US Senate passes $700B defence spending bill

The National Defense Authorization Act of 2018 allows for increased spending on new F-35 fighter jets, ships and M1 Abrams tanks, raises military pay by 2.1 percent and authorises nearly $5 billion for Afghanistan security forces.

Senator John McCain trailed by reporters in the Senate Subway before the Senate takes up the National Defense Authorization Act for FY2018, on Capitol Hill, in Washington, DC, on September 18, 2017.
AFP

Senator John McCain trailed by reporters in the Senate Subway before the Senate takes up the National Defense Authorization Act for FY2018, on Capitol Hill, in Washington, DC, on September 18, 2017.

The US Senate overwhelmingly authorised $700 billion in defence spending Monday, a substantial increase over 2017 funding and nearly five percent more than President Donald Trump had requested.

The National Defense Authorization Act of 2018 allows for increased spending on new F-35 fighter jets, ships and M1 Abrams tanks, raises military pay by 2.1 percent and authorises nearly $5 billion for Afghanistan security forces, including a program integrating women into the country’s national defence.

It also authorises $8.5 billion to boost US missile defence – a full $630 million above Trump’s baseline request – at a time of heightened tensions with North Korea over its testing of nuclear devices and ballistic missiles.

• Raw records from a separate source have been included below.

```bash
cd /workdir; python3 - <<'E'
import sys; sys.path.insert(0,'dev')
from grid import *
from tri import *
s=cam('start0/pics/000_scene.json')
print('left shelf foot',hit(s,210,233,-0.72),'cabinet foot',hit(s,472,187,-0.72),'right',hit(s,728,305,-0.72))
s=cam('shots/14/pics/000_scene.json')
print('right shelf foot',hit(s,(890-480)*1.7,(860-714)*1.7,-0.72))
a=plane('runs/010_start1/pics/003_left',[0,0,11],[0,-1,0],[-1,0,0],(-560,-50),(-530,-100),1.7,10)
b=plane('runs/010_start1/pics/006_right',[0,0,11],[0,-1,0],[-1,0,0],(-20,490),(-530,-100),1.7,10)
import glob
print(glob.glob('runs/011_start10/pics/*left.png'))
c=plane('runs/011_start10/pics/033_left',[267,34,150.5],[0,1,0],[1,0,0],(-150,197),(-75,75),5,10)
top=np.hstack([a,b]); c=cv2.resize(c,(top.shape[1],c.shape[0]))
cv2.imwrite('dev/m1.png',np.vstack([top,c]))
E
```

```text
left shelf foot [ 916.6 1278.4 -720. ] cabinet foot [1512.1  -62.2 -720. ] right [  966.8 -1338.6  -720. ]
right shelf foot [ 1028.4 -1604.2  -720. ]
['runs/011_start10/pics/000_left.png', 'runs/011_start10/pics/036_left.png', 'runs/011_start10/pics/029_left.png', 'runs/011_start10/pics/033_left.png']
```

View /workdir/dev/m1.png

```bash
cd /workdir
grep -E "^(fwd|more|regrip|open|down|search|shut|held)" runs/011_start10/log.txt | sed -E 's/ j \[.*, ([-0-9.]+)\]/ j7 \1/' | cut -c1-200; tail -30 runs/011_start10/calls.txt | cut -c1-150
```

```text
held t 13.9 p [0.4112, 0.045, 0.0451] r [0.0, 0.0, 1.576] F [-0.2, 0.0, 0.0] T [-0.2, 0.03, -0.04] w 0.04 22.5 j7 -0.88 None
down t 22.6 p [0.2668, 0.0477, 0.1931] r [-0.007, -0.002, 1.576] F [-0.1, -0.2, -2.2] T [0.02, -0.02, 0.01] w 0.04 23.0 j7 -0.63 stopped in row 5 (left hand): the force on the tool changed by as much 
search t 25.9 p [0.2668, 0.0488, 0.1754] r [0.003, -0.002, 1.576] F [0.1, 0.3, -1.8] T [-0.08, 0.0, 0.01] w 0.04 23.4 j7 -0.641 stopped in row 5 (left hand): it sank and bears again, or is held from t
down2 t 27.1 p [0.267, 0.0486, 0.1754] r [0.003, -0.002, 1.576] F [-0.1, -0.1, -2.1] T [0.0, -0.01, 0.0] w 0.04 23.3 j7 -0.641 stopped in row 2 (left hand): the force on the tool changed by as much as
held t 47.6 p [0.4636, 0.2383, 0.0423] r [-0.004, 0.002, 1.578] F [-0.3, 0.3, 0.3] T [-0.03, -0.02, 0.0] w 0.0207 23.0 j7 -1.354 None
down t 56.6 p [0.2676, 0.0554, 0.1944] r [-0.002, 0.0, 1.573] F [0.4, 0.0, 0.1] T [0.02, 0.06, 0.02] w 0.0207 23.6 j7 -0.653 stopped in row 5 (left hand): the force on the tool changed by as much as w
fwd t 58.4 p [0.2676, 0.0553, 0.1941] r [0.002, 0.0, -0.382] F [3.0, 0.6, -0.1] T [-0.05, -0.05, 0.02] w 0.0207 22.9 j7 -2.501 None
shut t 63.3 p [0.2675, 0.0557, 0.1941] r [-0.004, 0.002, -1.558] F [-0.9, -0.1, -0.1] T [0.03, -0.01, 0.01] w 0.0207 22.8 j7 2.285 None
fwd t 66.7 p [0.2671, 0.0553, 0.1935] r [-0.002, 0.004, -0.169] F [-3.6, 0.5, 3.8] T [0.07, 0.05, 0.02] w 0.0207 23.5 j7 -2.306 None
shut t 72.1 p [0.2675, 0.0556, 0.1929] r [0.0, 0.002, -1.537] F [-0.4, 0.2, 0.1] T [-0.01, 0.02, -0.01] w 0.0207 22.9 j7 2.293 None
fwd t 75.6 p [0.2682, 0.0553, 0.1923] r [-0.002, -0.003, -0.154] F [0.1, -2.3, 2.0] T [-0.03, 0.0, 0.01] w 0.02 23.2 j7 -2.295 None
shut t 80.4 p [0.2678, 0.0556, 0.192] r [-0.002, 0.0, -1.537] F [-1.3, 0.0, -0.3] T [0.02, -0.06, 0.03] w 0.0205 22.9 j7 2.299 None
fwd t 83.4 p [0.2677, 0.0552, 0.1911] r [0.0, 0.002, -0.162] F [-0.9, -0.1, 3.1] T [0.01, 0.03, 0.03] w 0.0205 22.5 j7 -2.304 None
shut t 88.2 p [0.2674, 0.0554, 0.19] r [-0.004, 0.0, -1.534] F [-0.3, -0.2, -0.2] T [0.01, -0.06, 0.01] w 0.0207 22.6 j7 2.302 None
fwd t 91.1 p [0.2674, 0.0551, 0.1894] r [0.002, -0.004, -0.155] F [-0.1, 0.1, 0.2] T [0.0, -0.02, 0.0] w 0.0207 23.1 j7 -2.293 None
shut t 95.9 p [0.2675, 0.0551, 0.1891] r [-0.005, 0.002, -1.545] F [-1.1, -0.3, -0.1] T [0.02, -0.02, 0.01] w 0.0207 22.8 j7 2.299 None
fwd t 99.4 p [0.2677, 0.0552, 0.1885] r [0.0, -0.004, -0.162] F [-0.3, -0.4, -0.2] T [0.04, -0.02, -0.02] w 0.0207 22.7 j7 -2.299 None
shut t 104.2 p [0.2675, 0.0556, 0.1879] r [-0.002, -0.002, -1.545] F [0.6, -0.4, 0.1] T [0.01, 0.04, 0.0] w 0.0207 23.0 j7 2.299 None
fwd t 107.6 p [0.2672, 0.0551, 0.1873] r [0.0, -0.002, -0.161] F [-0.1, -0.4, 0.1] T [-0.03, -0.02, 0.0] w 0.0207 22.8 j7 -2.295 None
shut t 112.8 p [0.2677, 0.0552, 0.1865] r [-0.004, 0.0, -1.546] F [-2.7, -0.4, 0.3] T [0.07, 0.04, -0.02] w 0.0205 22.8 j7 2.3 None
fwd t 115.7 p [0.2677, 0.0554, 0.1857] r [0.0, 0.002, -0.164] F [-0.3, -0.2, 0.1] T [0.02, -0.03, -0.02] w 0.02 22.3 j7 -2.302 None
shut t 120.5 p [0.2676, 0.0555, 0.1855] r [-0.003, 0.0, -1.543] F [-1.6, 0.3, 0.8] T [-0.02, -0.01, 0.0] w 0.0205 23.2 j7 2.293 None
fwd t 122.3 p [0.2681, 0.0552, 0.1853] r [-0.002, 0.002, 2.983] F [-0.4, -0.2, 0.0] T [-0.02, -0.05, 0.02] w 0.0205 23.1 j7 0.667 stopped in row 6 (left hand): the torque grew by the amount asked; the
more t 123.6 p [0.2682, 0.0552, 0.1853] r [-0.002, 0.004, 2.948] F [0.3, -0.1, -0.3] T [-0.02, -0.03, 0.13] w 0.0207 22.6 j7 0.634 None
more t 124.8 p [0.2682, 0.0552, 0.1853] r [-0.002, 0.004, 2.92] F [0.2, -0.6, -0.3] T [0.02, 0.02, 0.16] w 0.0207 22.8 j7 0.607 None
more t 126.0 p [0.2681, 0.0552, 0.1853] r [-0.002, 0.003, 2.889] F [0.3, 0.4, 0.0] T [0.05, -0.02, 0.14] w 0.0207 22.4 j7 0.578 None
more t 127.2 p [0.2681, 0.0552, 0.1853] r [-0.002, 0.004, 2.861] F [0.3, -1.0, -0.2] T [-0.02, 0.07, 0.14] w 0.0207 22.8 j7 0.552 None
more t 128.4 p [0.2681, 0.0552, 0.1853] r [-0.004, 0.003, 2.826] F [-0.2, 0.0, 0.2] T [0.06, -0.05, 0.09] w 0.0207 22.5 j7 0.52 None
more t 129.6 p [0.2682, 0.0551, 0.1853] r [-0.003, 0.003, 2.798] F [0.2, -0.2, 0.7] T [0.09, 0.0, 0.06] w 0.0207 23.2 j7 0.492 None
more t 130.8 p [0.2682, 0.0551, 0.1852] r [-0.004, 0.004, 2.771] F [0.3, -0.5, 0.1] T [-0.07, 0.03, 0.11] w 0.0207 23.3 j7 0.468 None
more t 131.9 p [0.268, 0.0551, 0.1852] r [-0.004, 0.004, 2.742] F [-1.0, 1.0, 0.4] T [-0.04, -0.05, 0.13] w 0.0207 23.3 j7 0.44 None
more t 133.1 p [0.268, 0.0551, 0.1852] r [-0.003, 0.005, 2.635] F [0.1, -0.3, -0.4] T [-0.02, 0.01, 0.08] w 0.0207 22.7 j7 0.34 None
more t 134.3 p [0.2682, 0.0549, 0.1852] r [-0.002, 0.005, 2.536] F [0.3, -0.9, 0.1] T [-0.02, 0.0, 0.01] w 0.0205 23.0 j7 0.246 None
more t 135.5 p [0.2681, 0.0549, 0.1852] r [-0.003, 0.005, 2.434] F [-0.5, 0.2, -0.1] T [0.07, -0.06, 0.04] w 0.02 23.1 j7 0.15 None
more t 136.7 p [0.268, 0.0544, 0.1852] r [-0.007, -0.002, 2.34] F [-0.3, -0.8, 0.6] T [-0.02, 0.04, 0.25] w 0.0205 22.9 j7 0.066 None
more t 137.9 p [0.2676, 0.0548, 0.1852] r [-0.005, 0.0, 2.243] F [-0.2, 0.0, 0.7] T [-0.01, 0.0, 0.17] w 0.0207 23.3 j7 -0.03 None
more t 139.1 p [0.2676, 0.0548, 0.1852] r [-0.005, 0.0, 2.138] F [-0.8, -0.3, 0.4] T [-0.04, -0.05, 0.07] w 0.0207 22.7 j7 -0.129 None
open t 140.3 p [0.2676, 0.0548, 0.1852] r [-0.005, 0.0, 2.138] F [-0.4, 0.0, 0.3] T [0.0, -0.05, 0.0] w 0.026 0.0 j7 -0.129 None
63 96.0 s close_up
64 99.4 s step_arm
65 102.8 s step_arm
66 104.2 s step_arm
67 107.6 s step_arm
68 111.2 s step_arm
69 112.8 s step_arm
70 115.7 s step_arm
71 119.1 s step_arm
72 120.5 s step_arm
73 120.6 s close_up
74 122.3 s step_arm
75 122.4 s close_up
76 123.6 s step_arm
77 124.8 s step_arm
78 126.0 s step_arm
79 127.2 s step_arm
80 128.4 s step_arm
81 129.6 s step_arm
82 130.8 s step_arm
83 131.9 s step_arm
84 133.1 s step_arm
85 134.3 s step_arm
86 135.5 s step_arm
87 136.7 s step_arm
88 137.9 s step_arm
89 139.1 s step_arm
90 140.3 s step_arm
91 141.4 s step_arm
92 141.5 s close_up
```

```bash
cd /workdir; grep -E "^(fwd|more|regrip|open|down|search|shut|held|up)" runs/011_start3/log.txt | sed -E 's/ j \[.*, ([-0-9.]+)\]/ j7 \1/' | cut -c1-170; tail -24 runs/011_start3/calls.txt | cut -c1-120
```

The bill provides for $60 billion in war funding known as Overseas Contingency Operations, and boosted military enlistment figures by 7,000.

The legislation, one of the cornerstones of congressional bipartisanship over the decades, passed 89 to 8.

The House of Representatives passed its version in July, and the two chambers will now need to thrash out a compromise bill.

Keeping faith with those in uniform

“It keeps faith with our men and women in uniform,” Republican John McCain, chairman of the Senate Armed Services Committee, said of the bill he shepherded through the chamber.

McCain was quick to point to the increasing number of training accidents within the military, saying the lack of force readiness was a result of ever-tightening budgets that left the army, navy and other branches depleted. 

“My friends, more of our men and women in uniform are now being killed in totally avoidable training accidents and routine operations than by our enemies in combat,” McCain told his colleagues.

“Where is the outrage about this? Where is our sense of urgency to deal with this problem?”

The $700 billion is $91 billion beyond the spending caps outlined in the 2011 Budget Control Act, which demanded a “sequestration” of military spending in order to rein in federal costs.

McCain said it was imperative that Congress lift the spending caps on a bipartisan basis in order to fully fund military operations.

The legislation also funds European security programs with US allies, arguing that deterring “malign” Russian activities and aggression there “is an enduring function.”